Blog

More XRP metrics suggest a potential $ 3 rally in June


Key Takeaways:

  • XRP OnChain data and chart setups link to the target of $ 3.

  • The spot Taker CVD has been able to flip around, suggesting confidence in consumers.

  • XRP/BTC hints in a potential 70% rally.

XRP (XRP) shines a lot of technical and onchain signals, suggesting that a rally at $ 3 is possible this month. Here are some charts that make the case for a nearby breakout.

XRP Falling Wedge Pattern targets $ 3.20

Weekly chart shows XRP price trading with A Falling wedge Pattern, with price facing resistance from the upper pattern trend to $ 2.43.

A weekly near the upper area will remove the path for increasing the XRP towards the wedge’s target to $ 3.20, representing a 45% increase from the current price.

BTC/USD three-day price price. Source: Cointelegraph/Tradingview

Falling wedges are usually returning patterns, and the continuous integration of XRP within the pattern trendlines suggest that the reverse is unfinished. The price is also riding above all major moving averages, a major trend.

ASSULTS OF TRIALS PRICE XRP will target $ 3.50

Data from Cointelegraph Markets Pro and Tradingview Showing XRP trading within a Climbing triangle In the sun -day -time, as shown in the chart below.

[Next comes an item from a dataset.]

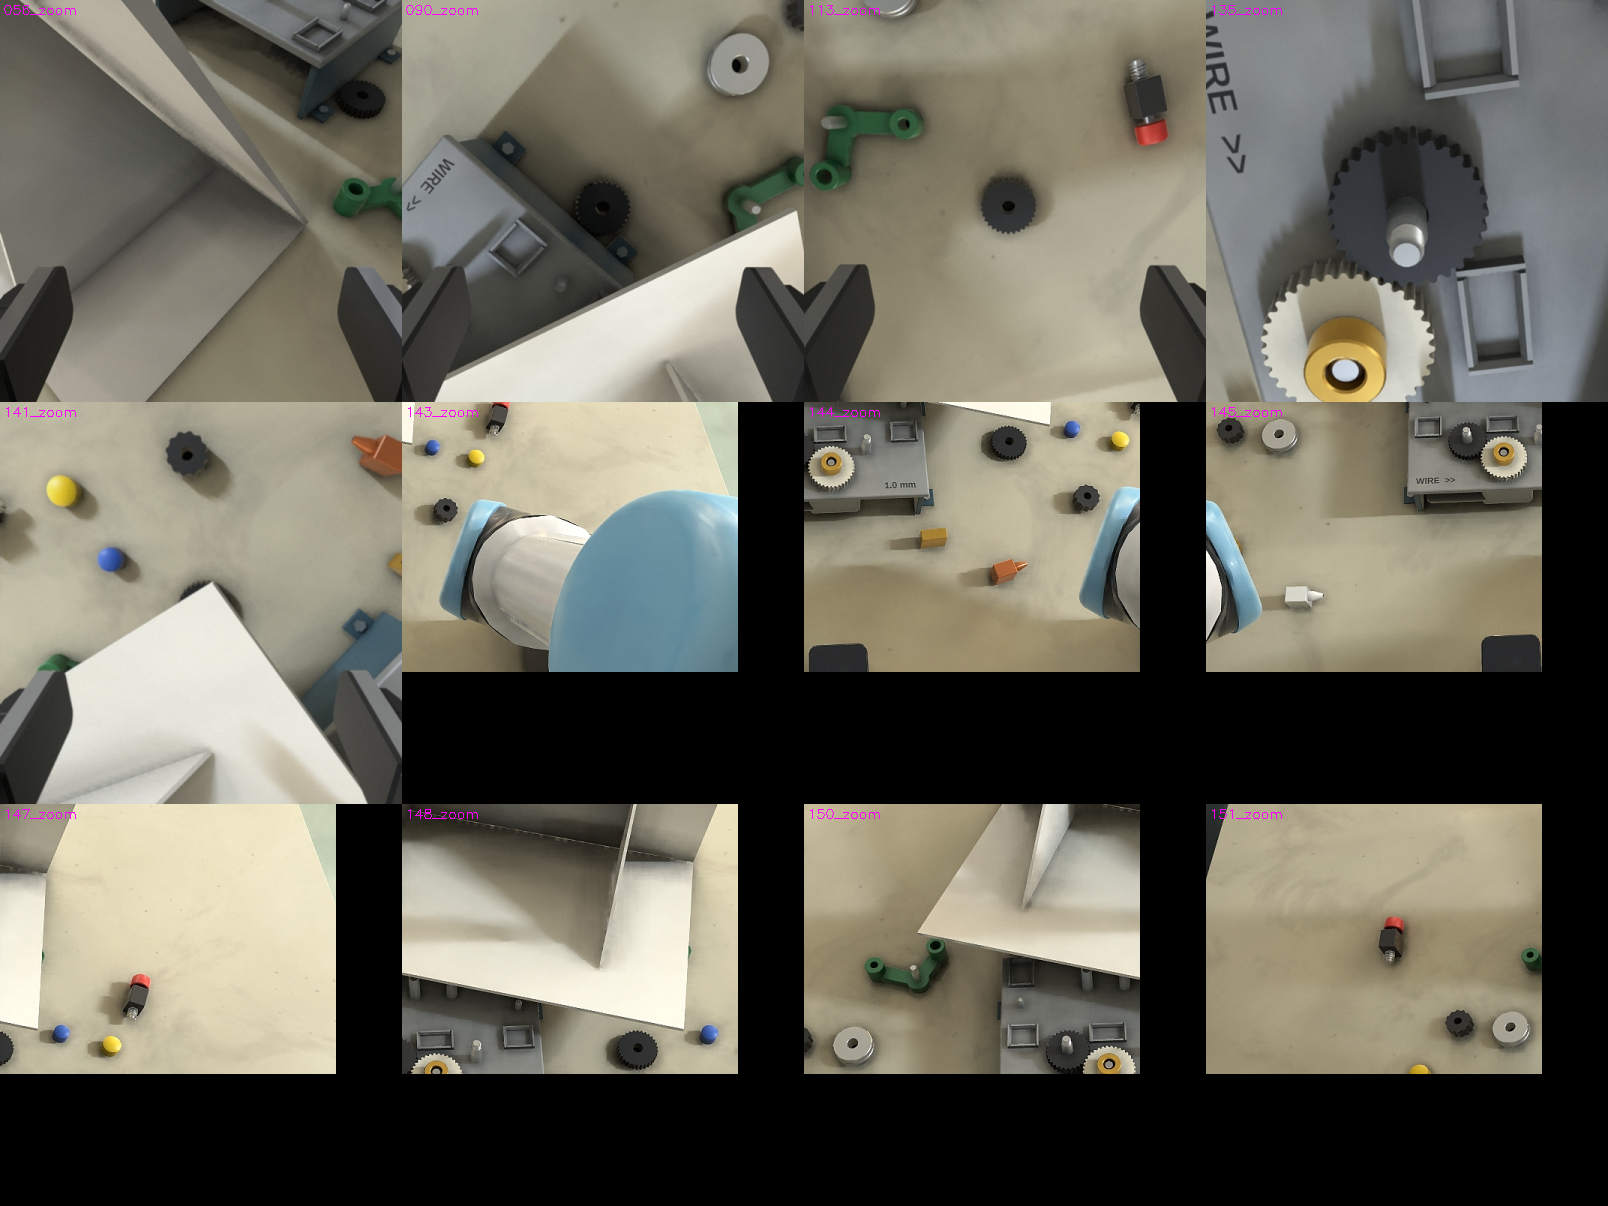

The price will have to close above the resistance line of the existing chart pattern at $ 2.60 to continue the upward trajectory, with a measured target of $ 3.50.

Such a move will bring total acquisitions to 60% from the current level.

XRP/USD Daily Chart. Source: Cointelegraph/Tradingview

The triangle formed after a 70% recovery at $ 2.65 from a multimonth Low at $ 1.61 reached on April 7. This indicates that the price of XRP can be coiling before continuing its support.

As cointelegraph reportedThe XRP must be handled above the $ 2 psychological level to prevent a deeper collapse towards the next likely support to $ 1.70. The price has been held above this level since April 11, suggesting that the bullish structure remains intact.

XRP/BTC Bullish Divergence

The reversed case of XRP is supported by a growing difference -I KaMag -Kaba -child index -child -child (RSI).

The monthly chart below shows that the XRP/USD pair drops between 2019 and 2025, forming lower highs.

But, at the same time, the monthly RSI rose to 67 from 41, forming a higher high, as shown in the chart below.

XRP/USD Weekly Chart. Source: Cointelegraph/Tradingview

The difference between falling prices and a rising RSI usually indicates weakness in the existing downtrend, which motivates entrepreneurs to buy more of the dips and resulting in the seller’s fatigue.

Related: Will the price of XRP be crashed?

The above chart also announced that the XRP/BTC faced significant resistance between 0.00002530 BTC and 0.00003375 BTC, which aligned with 100 simple transfer of average.

A break above this area may see the XRP/BTC pair to continue its upbringing, which has been -fueled by those earnings the XRP/USD price.

Zooming in, an asymmetrical triangular setup on the daily candle chart indicates a potential breakout towards 0.00003609 BTC, about 71% above the current levels, by June. The reversed target aligned with the January-February 2025 levels around $ 3.

XRP/BTC Daily chart. Source: Cointelegraph/Tradingview

POSITIVE SPOT TAKER CVD

The XRP price will continue to find support for entrepreneurs, with consumers who remain dominant despite the market collapse of 17% from the May 12 local high of $ 2.65.

The 90-day study of the Taker Cumulative Volume Delta (CVD) shows that order purchases (taker buy) have become dominant again. The CVD measures the difference between buying and selling quantity within a three -month period.

In other words, more purchase orders are placed on the market than the seller’s orders. This indicates prolonged demand despite recent pullback and generally signal that the price can recover from the current levels.

XRP spot taker cvd. Source: cryptoquant

Until mid-March, the sell-side pressure led the order book, with the XRP/USD pair that hit a multimonth lows of $ 1.61 in early April.

Neutral conditions then prevailed until consumer dominance was again recorded on May 19.

The positive CVD also suggests optimization to merchants, as they are actively accumulating assets, which potentially expect further price increases.

If the CVD remains green, it means that consumers have not been back down, which can set a stage for another wave of upward motion, as seen in historical rallies.

This article does not contain investment advice or recommendations. Every transfer of investment and trading involves risk, and readers should conduct their own research when deciding.